Discussion in 'The War In The Air' started by Matthew T. Junkin, Jun 13, 2018.

  1. My grandfather was a Navigator with the 8th Air Force’s 36th Bomb Squadron. On 2/5/45, at 0550 hours, he and his crew aboard a B-24J R4-C nicknamed The Uninvited (a/c #42-51239) took off on an operational RCM mission to a destination over the North Sea. The plane was never heard from or seen again. The Missing Air Crew Report (MACR # 12234) indicated that the crew was last seen at take off and believed lost at sea due to icing conditions.

    I was copied on an email discussion that included the authors of the book Special Op Liberators. In their book, they mentioned the loss of The Uninvited but suggested the possibility the B-24 was shot down by a German night-fighter crew who claimed a victory over unidentified aircraft, possibly from the RAF Coastal Command in the waters between Denmark and Norway. Their theory was based on the general location and the fact that some Liberators were used in the RAF Coastal Command. Their information was gathered from German records that were included in the book Nachtjagd War Diaries by Boiten and Mackenzie, and included the quoted material:

    “4-5 Feb 1945

    Bomber Command dispatched 678 sorties to various targets for the loss of only 5 aircraft.
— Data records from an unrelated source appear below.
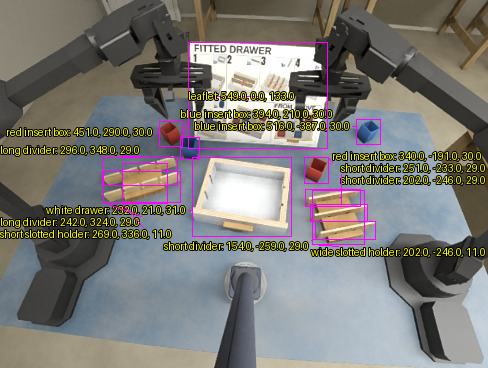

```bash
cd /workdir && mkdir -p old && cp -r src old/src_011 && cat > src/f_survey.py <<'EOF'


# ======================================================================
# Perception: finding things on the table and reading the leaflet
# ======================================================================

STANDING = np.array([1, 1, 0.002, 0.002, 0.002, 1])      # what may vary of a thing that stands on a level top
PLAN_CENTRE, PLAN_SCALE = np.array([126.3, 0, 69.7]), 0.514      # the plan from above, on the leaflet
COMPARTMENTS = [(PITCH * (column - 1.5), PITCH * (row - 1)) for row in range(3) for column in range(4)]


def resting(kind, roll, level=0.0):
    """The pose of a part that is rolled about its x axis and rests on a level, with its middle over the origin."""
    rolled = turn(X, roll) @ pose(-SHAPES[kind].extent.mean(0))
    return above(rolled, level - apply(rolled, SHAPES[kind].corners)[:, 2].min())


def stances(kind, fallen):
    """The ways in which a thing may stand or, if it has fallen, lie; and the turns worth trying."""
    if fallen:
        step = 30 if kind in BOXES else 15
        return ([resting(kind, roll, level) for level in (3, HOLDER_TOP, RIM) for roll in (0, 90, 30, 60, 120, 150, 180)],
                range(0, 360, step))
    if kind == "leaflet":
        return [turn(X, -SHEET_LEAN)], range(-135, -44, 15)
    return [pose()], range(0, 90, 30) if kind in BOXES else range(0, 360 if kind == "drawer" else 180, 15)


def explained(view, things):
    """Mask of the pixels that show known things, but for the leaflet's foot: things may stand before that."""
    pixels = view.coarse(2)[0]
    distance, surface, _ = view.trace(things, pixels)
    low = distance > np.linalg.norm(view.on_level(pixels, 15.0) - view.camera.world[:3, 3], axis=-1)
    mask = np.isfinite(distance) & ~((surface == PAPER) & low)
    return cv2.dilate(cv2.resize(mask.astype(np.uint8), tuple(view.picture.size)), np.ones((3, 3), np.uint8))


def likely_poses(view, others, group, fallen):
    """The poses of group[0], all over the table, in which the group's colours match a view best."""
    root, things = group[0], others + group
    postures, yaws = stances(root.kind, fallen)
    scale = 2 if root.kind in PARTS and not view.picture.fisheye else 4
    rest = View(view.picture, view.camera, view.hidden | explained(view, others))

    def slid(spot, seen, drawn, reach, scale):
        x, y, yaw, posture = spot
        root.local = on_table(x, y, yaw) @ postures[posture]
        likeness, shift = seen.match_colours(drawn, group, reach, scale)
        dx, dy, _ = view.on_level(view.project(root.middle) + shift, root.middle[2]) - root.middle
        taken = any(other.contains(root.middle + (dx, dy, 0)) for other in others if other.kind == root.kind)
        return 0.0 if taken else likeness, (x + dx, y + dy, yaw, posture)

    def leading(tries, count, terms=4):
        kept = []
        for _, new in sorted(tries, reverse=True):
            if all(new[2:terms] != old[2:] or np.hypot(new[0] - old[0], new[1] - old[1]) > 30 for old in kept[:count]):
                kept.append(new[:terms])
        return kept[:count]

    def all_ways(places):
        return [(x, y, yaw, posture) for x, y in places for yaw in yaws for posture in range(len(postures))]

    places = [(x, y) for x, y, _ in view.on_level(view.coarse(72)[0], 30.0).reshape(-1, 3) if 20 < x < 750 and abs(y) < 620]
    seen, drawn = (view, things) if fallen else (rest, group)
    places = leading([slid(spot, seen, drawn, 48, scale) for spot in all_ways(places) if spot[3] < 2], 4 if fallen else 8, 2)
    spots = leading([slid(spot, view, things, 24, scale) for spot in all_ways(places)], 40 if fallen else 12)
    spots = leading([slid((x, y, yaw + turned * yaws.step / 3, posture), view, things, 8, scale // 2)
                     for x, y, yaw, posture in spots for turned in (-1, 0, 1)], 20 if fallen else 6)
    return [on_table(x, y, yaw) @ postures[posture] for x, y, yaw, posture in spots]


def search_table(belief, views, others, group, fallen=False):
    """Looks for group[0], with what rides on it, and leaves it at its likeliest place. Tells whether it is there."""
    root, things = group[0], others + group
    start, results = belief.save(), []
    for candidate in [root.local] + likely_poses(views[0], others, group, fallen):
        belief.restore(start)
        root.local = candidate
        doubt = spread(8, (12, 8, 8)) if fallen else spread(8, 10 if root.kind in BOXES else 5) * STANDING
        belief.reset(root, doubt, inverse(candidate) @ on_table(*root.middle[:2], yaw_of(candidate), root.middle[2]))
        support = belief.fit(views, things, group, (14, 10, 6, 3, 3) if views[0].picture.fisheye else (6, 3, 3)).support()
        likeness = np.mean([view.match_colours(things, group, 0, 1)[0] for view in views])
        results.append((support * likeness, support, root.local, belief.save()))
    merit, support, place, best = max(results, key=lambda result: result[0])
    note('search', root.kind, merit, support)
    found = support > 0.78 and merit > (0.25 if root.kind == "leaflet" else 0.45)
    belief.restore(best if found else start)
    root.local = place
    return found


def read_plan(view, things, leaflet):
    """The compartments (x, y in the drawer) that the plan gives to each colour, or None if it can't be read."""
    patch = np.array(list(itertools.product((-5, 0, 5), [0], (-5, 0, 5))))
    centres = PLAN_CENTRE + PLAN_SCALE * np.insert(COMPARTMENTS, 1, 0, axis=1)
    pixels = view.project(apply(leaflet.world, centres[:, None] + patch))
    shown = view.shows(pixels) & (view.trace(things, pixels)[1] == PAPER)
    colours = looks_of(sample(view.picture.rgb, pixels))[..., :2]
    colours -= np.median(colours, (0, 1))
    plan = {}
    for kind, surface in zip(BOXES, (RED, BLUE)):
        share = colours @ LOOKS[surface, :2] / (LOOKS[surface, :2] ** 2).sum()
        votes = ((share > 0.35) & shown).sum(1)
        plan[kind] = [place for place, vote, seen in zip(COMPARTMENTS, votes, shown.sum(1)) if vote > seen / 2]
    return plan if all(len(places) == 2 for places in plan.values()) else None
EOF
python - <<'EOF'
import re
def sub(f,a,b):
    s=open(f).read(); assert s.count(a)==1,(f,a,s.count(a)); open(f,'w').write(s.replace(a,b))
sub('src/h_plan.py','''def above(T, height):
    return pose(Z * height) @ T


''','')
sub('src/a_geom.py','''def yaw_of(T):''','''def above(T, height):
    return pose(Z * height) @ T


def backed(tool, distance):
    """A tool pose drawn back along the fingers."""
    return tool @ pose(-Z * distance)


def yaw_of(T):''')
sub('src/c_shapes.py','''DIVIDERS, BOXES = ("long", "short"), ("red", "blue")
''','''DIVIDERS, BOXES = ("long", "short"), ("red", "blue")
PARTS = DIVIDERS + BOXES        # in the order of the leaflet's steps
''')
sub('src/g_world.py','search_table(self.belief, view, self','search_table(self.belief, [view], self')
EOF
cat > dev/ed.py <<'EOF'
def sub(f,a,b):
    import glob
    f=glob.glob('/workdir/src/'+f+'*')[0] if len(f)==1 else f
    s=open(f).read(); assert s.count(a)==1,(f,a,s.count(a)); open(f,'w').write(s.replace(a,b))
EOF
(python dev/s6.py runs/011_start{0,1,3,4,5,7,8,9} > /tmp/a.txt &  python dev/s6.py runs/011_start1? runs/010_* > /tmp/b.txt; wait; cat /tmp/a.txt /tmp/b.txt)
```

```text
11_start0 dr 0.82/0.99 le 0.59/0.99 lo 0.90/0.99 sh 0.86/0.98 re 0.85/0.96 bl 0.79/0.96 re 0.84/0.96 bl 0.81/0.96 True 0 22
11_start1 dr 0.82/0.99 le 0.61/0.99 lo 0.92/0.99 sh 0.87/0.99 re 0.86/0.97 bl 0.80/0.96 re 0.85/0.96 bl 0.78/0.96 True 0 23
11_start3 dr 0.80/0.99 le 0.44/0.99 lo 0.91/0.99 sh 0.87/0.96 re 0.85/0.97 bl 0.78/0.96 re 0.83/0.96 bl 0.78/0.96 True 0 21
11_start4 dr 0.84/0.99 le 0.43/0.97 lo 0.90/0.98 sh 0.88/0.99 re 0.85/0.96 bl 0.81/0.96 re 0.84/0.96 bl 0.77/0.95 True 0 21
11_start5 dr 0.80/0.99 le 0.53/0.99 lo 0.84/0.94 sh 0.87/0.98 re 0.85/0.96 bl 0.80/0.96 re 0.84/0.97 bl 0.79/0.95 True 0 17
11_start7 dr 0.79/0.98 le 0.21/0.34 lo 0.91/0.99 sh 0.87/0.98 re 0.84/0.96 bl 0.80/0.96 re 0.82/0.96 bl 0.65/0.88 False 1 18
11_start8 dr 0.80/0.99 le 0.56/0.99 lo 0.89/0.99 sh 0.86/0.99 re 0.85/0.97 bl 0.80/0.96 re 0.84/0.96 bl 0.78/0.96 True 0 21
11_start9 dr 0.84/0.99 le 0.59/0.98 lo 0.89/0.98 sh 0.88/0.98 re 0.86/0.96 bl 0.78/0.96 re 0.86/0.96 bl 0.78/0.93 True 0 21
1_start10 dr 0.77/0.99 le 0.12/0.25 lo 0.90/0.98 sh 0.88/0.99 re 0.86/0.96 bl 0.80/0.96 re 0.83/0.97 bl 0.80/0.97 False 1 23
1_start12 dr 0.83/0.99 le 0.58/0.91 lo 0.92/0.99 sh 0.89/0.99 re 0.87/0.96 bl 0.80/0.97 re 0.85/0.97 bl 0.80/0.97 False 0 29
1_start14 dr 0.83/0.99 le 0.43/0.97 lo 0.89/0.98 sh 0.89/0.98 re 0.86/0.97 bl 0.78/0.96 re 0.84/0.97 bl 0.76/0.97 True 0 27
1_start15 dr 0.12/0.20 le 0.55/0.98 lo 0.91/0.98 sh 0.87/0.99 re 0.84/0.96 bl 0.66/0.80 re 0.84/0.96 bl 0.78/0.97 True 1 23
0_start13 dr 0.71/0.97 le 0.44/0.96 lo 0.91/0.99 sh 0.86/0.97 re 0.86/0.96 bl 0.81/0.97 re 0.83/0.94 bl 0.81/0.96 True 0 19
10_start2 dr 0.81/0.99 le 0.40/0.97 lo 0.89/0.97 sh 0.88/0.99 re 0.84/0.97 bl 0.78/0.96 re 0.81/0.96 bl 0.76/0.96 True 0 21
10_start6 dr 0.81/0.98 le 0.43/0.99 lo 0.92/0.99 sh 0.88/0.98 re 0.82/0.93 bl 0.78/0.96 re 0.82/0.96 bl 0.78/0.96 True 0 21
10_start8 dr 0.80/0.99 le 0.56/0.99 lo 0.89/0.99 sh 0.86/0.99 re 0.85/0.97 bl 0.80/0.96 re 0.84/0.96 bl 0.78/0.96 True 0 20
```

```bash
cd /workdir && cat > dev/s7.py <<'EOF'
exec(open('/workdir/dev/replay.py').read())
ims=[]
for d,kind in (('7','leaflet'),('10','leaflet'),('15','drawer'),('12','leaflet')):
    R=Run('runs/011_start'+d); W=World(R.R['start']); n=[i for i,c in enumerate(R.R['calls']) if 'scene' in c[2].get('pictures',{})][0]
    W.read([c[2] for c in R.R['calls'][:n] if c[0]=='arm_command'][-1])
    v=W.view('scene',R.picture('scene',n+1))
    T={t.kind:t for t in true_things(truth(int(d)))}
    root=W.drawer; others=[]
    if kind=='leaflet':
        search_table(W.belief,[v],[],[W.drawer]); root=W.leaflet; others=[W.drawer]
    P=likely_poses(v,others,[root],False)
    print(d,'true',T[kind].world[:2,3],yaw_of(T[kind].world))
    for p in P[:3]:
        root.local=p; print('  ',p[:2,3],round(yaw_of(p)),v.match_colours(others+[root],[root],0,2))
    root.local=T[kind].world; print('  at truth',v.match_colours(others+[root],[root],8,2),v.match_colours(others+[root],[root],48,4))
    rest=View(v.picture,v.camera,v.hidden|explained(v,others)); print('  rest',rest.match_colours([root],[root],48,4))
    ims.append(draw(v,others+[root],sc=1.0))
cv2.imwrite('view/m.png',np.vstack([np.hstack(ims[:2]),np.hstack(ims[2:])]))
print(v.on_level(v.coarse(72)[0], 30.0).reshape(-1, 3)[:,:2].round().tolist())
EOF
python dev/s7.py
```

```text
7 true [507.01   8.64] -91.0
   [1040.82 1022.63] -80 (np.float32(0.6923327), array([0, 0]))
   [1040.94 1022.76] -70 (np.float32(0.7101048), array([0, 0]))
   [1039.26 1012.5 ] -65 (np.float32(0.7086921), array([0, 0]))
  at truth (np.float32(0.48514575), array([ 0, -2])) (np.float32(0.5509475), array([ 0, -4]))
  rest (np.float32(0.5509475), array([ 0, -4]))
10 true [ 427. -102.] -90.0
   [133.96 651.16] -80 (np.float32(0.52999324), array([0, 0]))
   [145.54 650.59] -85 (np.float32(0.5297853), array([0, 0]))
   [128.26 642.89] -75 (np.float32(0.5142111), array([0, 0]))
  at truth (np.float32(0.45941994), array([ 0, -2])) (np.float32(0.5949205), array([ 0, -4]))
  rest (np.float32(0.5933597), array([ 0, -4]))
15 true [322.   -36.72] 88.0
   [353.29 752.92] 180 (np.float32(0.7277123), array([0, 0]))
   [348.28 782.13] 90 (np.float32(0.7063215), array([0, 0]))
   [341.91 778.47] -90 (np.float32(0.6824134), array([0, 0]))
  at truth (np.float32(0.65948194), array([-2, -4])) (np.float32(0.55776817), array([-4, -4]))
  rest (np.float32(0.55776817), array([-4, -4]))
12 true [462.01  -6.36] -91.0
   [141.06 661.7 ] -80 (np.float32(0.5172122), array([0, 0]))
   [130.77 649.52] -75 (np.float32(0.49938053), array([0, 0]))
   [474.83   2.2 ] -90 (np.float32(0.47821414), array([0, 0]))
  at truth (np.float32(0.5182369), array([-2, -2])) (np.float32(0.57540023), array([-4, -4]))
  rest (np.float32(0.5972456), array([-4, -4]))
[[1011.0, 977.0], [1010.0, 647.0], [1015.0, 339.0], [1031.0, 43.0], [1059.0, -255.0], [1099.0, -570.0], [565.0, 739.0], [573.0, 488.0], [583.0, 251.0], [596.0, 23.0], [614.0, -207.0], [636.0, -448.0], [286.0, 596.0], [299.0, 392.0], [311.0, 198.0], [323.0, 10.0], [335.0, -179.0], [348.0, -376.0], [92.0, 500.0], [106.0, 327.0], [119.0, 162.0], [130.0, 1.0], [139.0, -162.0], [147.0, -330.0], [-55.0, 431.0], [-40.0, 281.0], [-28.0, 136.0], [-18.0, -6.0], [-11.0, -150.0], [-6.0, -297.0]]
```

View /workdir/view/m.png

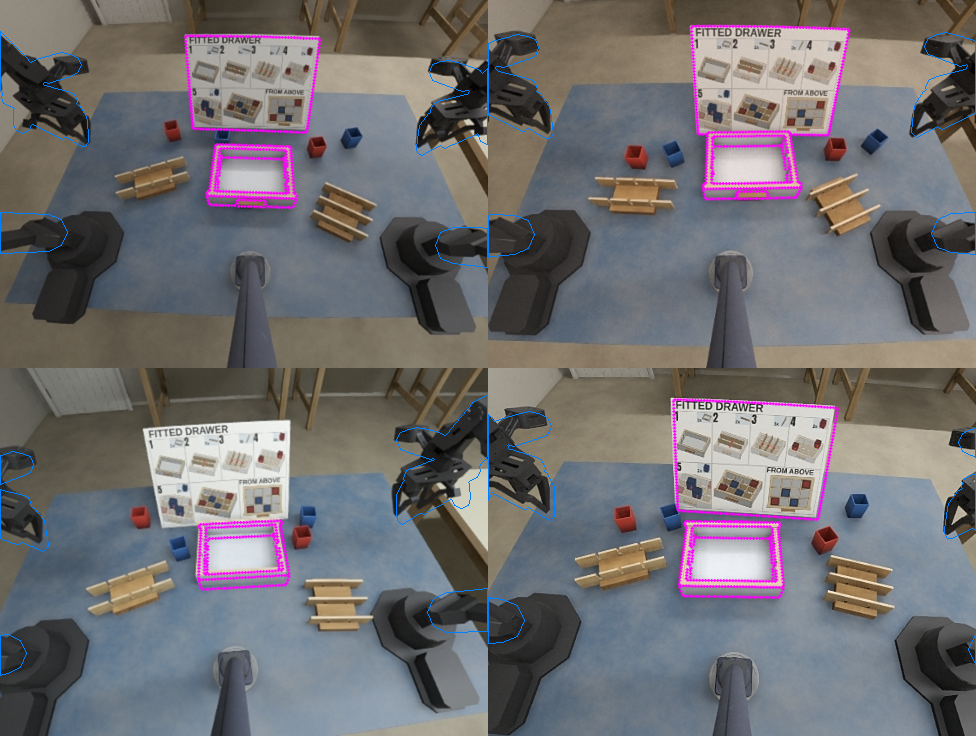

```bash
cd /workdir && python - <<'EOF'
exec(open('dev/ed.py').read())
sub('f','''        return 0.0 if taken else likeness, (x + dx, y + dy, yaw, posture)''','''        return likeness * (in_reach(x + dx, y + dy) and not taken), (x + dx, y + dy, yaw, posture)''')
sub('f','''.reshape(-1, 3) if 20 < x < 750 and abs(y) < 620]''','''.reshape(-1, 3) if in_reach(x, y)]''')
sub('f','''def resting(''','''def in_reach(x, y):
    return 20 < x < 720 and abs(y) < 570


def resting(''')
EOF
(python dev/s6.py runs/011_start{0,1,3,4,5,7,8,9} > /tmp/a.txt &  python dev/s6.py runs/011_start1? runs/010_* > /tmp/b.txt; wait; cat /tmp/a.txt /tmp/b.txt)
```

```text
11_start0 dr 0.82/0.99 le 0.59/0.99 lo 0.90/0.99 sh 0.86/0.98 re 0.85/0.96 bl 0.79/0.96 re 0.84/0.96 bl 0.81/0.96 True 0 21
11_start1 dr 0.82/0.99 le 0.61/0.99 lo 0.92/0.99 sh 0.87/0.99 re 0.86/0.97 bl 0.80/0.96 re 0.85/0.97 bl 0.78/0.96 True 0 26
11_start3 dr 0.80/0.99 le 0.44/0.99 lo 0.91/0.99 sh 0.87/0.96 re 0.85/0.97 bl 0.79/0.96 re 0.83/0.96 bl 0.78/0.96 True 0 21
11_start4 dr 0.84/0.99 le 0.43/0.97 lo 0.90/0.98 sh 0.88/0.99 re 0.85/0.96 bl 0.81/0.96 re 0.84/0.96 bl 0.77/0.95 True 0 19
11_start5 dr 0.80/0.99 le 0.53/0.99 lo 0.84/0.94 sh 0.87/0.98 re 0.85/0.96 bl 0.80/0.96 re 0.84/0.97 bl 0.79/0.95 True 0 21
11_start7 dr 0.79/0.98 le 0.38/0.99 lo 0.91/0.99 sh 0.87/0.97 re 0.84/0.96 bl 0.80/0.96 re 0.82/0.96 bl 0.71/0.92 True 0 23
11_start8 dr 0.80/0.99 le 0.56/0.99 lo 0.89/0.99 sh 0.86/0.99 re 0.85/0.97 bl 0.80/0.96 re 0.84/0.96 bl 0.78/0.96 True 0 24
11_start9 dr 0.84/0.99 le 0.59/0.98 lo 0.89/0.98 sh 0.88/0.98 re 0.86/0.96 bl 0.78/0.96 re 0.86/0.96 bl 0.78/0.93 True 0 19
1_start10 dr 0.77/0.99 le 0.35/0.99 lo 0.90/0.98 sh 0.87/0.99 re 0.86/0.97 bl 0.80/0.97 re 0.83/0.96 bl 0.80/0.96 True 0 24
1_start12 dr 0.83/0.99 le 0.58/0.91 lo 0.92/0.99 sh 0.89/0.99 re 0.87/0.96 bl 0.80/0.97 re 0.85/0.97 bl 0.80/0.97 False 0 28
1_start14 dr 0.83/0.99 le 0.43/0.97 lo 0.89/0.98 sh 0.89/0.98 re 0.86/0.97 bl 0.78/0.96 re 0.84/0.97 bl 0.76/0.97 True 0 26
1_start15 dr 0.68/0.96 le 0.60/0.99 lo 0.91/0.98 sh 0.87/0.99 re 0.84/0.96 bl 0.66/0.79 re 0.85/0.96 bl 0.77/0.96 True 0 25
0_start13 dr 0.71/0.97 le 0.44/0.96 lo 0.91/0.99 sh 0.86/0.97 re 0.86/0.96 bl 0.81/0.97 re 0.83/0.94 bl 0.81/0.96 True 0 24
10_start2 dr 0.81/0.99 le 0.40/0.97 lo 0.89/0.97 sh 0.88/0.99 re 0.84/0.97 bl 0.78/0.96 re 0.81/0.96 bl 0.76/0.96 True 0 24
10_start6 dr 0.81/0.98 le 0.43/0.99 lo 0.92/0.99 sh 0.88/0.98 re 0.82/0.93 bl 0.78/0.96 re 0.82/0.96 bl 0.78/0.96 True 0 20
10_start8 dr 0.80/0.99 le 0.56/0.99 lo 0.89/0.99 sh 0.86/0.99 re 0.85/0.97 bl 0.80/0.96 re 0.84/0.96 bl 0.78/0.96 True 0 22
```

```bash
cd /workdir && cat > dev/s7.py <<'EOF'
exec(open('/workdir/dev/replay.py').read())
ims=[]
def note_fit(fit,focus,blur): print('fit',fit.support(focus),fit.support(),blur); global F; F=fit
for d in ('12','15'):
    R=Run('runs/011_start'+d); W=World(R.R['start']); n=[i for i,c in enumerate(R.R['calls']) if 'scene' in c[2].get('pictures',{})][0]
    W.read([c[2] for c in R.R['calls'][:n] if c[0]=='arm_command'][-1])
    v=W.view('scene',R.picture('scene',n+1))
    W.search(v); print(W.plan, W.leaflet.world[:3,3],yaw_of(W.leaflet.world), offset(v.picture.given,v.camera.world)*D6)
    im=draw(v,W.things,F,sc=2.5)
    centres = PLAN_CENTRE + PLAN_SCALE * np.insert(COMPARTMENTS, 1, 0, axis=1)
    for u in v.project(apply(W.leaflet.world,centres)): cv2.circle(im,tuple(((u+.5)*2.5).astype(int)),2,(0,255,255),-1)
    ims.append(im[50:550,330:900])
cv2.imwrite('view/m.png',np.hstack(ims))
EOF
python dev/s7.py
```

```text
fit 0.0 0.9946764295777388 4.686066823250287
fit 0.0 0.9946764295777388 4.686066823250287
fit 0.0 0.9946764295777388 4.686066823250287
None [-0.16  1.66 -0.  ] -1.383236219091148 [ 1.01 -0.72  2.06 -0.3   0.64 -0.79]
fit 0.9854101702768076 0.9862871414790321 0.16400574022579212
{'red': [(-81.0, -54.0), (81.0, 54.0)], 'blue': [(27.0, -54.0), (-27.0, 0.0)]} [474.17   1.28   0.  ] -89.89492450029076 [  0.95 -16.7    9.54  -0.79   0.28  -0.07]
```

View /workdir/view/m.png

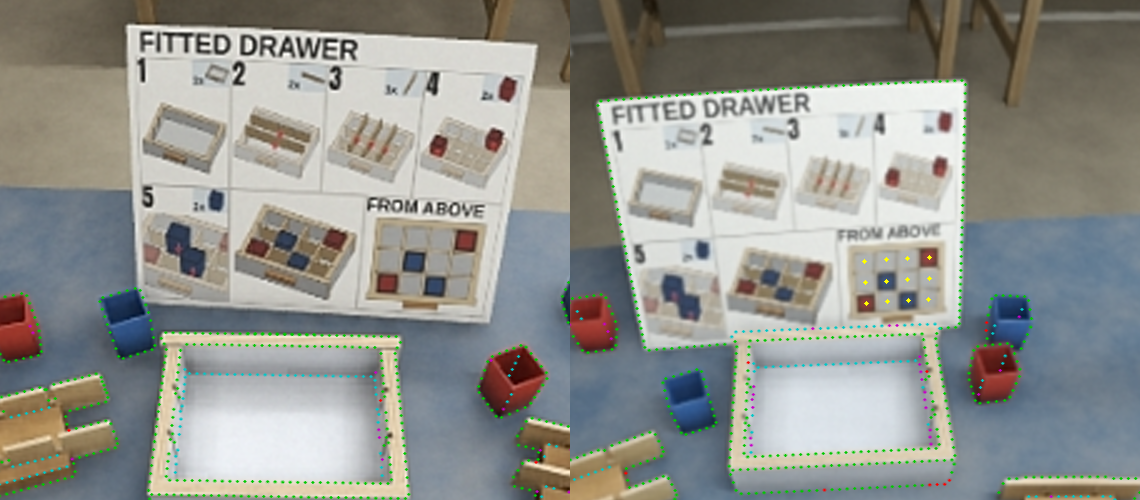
The number of Nachtjagd sorties flown in reaction to these raids is unclear, but 2 Lancs out of a force of 27 bombers mine-laying off Heligoland and in the River Elbe, returned to the UK with severe damage caused by night fighter attacks. The only Nachtjagd success appears to have been against an unidentified aircraft , possibly from RAF Coastal Command, in the waters between Denmark and Norway and one Abschuss was claimed. A morning Reich Luftlagemeldung (Air Situation Report) by OKL FueSt 1c records: ‘Against flights over the Skaggerak - 2JD: 3 aircraft Verolsgungnachtjagd, 1 certain Abschuss. Losses -personnel (killed - missing - wounded): 2-0-0. Flak Successes - Luftgau: 1 certain and 1 probable Abschuss.’”

    The author that provided the quote later suggested potential RAF Coastal Command Squadrons who may have been operating in the area and day(s) in question. They are the following: 120 Squadron, 206 Squadron, 224 Squadron, and 547 Squadron. He further went on to report the 619 NLS was also in operation during that time.

    I’m trying to determine if there were any RAF losses that could be attributed to the shoot-down claim in the Naghtjagd War Diaries. If anyone has access to records that could provide an answer to that question or could direct me to potential sources I would greatly appreciate it.
  2. Peter Clare

    Peter Clare Very Senior Member

    During the course of 2 May 1945. 120 Squadron carried out 4 operational sorties from RAF Ballykelly, Northern Ireland. The enemy was not engaged and all 4 aircraft returned safely.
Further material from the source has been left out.